Изменить стиль страницы

Он последовал в ту сторону, откуда шел дым, добрался до болота и обнаружил там огонь на опушке березняка. Все же это скорее был дым, а не огонь. Какой-то солдат, закинув винтовку за спину, стоял там с трубкой во рту, как будто его поставили охранять этот огонь. Он протягивал к пламени руки, чтобы согреться. За ним в самом болоте копошились какие-то фигуры. Роберт Розен разглядел коричневые шинели и серые шапки-ушанки, увидел отблеск лопат, которыми они набрасывали черную землю в кучу. Пленные с господского поместья рыли канаву для осушения болота. Конвоир, старый солдат с седыми густыми усами, взглянул на него. Он поздоровался с Робертом Розеном, пожав ему руку, предложил присесть на тюк с соломой и спросил после того, как вновь раскурил трубку, приехал ли тот в отпуск, и так же ли ему все уже опостылело?

На это мог быть дан только один ответ: «Еще как!».

— Вам пора заканчивать со всем этим, чтобы русские парни могли отправиться домой, — заметил конвоир и показал на пленных, которые, не обращая на них внимания, копались в болотистой грязи. — Если они и дальше будут здесь оставаться, то все обезумеют.

Конвоир стал рассказывать о том, как пленные выиграли битву с зимой.

— Они неделями сгребали снег, а после того как он начал таять, обходили господские поля и собирали камни.

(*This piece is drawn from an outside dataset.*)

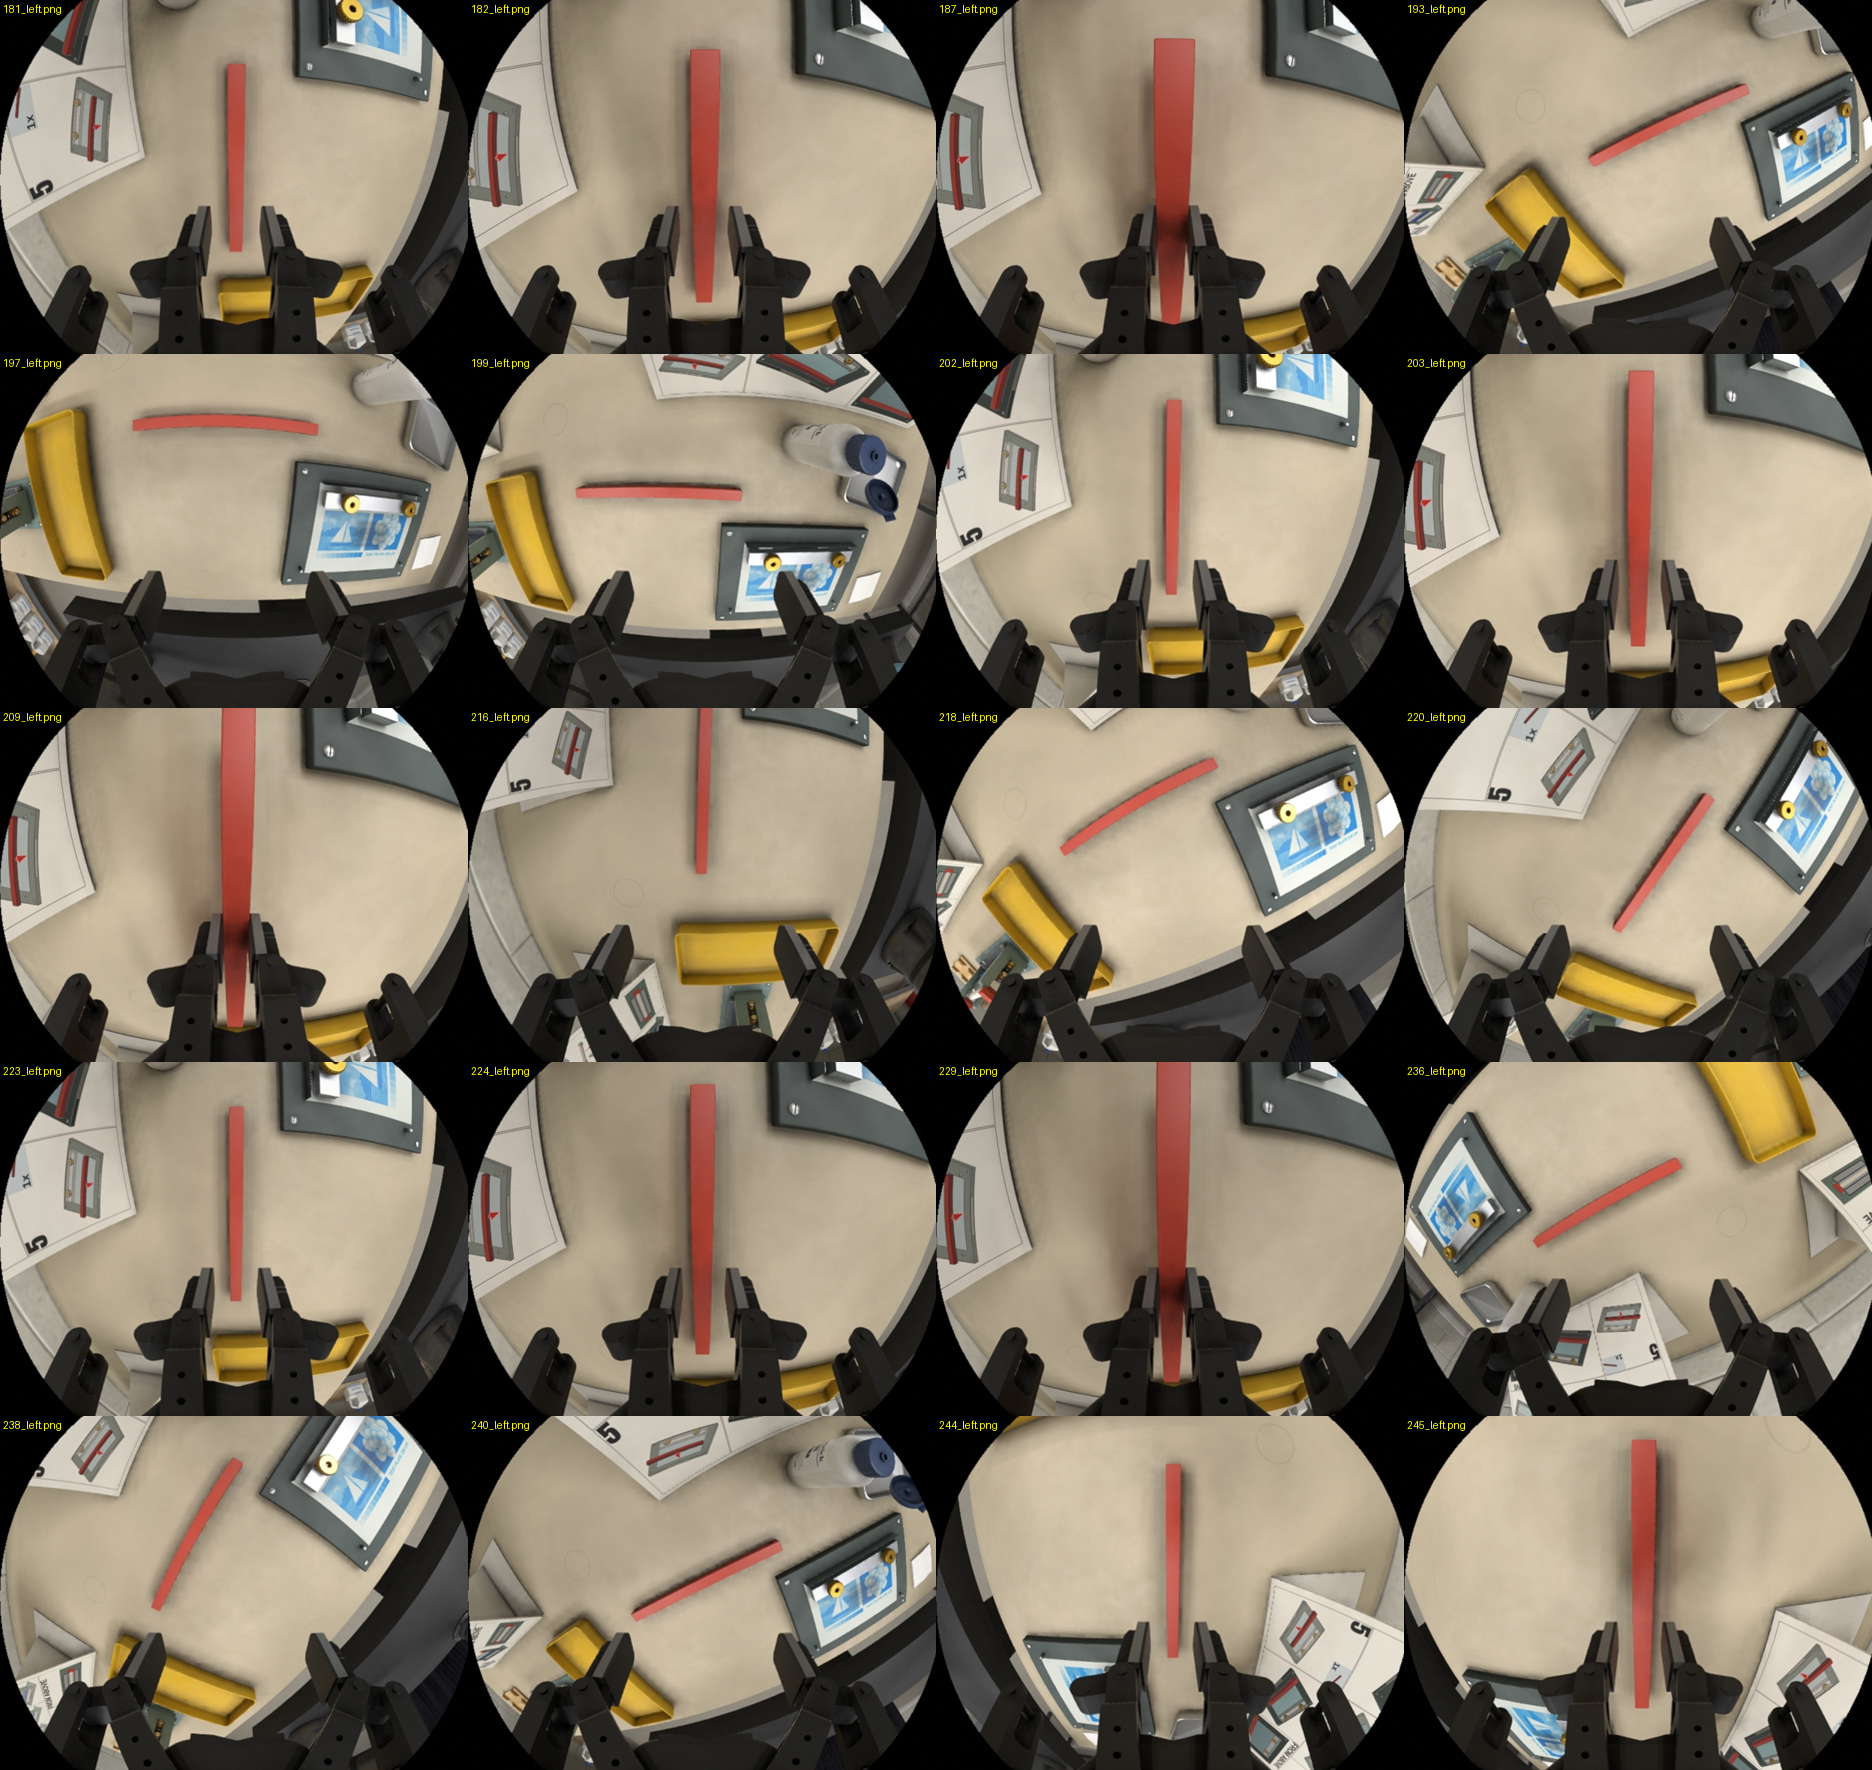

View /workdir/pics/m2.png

На кладбище ты можешь подивиться на огромную гору, которую они натаскали вручную. Здесь больше камней, чем они съели хлеба. Если война и дальше будет продолжаться, то их заставят разбивать камни на куски и ими мостить дорогу в деревне. Их нужно хоть как-то занимать работой. Летом мы будем нарезать торф, тут работы достаточно. Наконец, я хотел их послать в лес рубить деревья, но хозяин поместья посчитал, что там они могут сбежать.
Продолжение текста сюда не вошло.